Памятуя об опасности, мама стала сжимать подушечку уже осторожно, но ничего, кроме какого-то подозрительного опухолеподобного утолщения, внутри не обнаружила (она сказала мне об этом).

Она стала стискивать эту плоть еще более крепко, настойчиво, внимательно, но и азартно, как ученый – подопытную мышь с привитой и так славно проявившейся болезнью, так азартно, что подушечка была готова в ответ на это немилосердное пальпирование пискнуть.

Эта штука была явно чем-то очень давно отягощена, она была чем-то полна, и это было странно.

Мама, удивленно хмыкнув, принесла из другой комнаты маникюрные хищные ножнички, вонзила их в подушечку, брызнувшую в ответ пыльной легкой трухой, но в этом пыльном прахе таился какой-то явный, уже извлекаемый на свет комочек, аккуратный пергаментный сверточек размером с перепелиное яичко, и в нервной поспешности он был еще более немилосердно вскрыт, откупорен, и взору предстали вынутые из ватной постели маленький крестильный золотой крестик и еще два каких-то невнятных, но тоже явно золотых предмета.

На гладкой спинке крестика было выгравировано полууставом «Спаси и Сохрани», что соответствовало действительности – его точно спасли и сохранили, но оберег ли он того, кто его кутал в душную сонную вату, пеленал в тонкий пергамент и зашивал в игольницу? – вряд ли. И когда были разогнуты две другие свившиеся между собой вещицы, когда они были мягко, но настойчиво распутаны, то они оказались золотыми шпильками, увенчанными шариками размером с очень крупную ягодку смородины, право, не больше.

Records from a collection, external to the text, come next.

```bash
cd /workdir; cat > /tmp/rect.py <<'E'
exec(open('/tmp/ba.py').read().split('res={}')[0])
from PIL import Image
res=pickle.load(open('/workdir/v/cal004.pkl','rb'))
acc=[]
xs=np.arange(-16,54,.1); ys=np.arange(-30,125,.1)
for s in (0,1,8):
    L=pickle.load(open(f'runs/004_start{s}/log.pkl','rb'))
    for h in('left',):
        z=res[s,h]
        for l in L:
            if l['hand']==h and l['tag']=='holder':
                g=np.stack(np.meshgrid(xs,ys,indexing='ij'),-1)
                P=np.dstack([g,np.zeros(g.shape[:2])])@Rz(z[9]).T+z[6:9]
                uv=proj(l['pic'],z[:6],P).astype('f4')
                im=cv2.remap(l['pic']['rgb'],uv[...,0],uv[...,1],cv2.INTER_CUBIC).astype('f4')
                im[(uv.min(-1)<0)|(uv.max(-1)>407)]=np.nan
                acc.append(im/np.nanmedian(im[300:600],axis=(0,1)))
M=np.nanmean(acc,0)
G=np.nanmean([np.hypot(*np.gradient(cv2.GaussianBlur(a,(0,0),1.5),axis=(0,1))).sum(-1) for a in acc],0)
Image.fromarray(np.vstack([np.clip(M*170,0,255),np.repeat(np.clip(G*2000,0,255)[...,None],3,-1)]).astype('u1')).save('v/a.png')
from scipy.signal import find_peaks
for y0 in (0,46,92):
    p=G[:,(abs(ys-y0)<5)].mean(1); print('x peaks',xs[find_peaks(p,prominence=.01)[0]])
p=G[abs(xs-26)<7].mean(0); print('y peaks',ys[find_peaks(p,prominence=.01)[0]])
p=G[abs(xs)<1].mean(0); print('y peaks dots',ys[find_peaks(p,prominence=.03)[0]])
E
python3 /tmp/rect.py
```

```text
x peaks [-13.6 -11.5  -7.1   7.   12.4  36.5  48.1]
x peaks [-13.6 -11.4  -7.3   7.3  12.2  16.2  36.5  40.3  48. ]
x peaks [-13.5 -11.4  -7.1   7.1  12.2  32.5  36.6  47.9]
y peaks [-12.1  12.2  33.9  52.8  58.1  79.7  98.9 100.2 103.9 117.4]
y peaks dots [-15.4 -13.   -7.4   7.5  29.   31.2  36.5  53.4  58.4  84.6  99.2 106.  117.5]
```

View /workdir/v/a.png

Мама растормошила бабу Магду, и она, выплывшая из хаоса, как лодка из тумана, ясная и мудрая, к нашему удивлению, внятно сказала, что их прятала ее мать еще в тринадцатом году, когда они бежали от германской войны. И она об этом все время помнила, но никому-никому никогда-никогда не говорила, ведь все-все вокруг только этого-то и ждали-надеялись, она-то их всех насквозь видит (и меня с мамой тоже), а трудные времена брали всех в оборот не однажды...

– Сколько раз по ним Торгсин плакал, – сказала без укоризны мама, так как укорять старую Магду после минутного прояснения было бесполезно.

Да и как она вообще выдержала, просидела весь день в углу, в ночной рубашке, тихая и белая, как моль, отказывалась одеваться, есть, говорила, что видит «прыгунов» на той стороне улицы, что не поедет на кладбище, хотя ее никто и не собирался туда вообще-то брать, так как ее непременно живую засыплют землею болотной в могиле вместе с Лизочкой, и у тети Муси хватило, Боже мой, ума сказать: «Что вы, ну зачем вы наговариваете, – там сухая глинистая почва», – чем повергла уже меня в полное умоисступление, и хватит об этом.

Ну...

Так вот, оказывается, эта золотая, высокой, как я рассмотрел на их брюшинах, пробы чепуха жила с тринадцатого по восемьдесят ... год умозрительной, невещественной монадой в дрянной, пакостной большой игольнице, по которой ночью скакали молодые тараканы, покоилась упоительной тенью денег, не спасших никого, не потраченных ни на еду, ни на взятку, хотя были, сколько раз случались поводы, и не только проесть, и сунуть, и послать, ах, да что там говорить...

– М-мда, – сказала на миг помрачневшая мама.

И все-таки эта маленькая золотая находка привела все в доме в судорожное движение, засверкала в конце концов ласковым зыбким приветом откуда-то очень издалека.[8]

Моя мамочка белкой метнулась к платяному шкафу, к зеркальной створке, чья холодная поверхность была еще занавешена простыней, она резко отогнула ее анемичный, не сопротивляющийся край, сдернула, стянула и театрально сорвала в конце концов всю тряпичную завесу, сбросив на пол при этом резком движении пудовый желтый том Детской энциклопедии, удерживавший ткань, и этот хлопок уже никого не мог хоть как-то уязвить и задеть, ведь хватит, в конце-то концов, некому, кроме нас, в этих зеркалах отражаться, и почему, скажите, не показаться, отразившись в гладком прекрасном глубоком зеленоватом стекле зеркала, лишь немного исчирканном – ну так, самую малость, – когда-то, на высоте моего детского роста, всякими металлическими царапками; отчего же ей не вонзить, высоко закинув руку, – еще свежей, в сущности, свежей вполне женщине – в валик, в трудно скатываемый валик своих коричнево-рыжих химических кудряшек, которых не берет из-за обилия седины хна, не вонзить туда чуть пока-чи-ива-аясь в ритме-тьме-тма-тмо-та-та таан-гоо утомленааэээ солнце, простите, золотые шпильки?